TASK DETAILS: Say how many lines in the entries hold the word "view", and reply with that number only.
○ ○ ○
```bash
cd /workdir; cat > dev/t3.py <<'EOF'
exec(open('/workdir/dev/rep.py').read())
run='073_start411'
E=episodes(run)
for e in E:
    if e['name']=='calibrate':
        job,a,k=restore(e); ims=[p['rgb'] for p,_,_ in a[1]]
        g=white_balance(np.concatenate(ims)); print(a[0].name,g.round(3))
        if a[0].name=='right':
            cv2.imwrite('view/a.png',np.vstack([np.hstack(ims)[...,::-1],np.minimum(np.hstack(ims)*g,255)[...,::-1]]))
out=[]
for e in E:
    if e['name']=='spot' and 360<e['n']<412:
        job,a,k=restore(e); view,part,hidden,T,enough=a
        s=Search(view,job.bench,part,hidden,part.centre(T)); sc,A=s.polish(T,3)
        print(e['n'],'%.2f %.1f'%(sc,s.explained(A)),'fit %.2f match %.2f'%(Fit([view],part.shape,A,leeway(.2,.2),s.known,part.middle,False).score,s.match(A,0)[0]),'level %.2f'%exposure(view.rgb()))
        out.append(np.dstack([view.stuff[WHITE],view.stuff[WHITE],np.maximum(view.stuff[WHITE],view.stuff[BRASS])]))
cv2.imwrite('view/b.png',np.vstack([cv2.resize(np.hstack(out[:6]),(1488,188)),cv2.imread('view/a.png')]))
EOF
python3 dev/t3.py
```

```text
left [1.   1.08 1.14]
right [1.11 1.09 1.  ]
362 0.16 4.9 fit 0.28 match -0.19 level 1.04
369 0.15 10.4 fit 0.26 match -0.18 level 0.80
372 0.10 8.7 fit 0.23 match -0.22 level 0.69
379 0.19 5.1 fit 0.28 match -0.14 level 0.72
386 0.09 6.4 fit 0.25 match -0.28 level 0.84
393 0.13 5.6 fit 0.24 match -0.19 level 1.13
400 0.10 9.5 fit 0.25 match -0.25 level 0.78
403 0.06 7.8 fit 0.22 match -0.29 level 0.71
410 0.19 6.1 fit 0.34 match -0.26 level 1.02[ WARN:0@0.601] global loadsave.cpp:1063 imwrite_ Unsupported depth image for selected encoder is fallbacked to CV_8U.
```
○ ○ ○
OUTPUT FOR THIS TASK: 6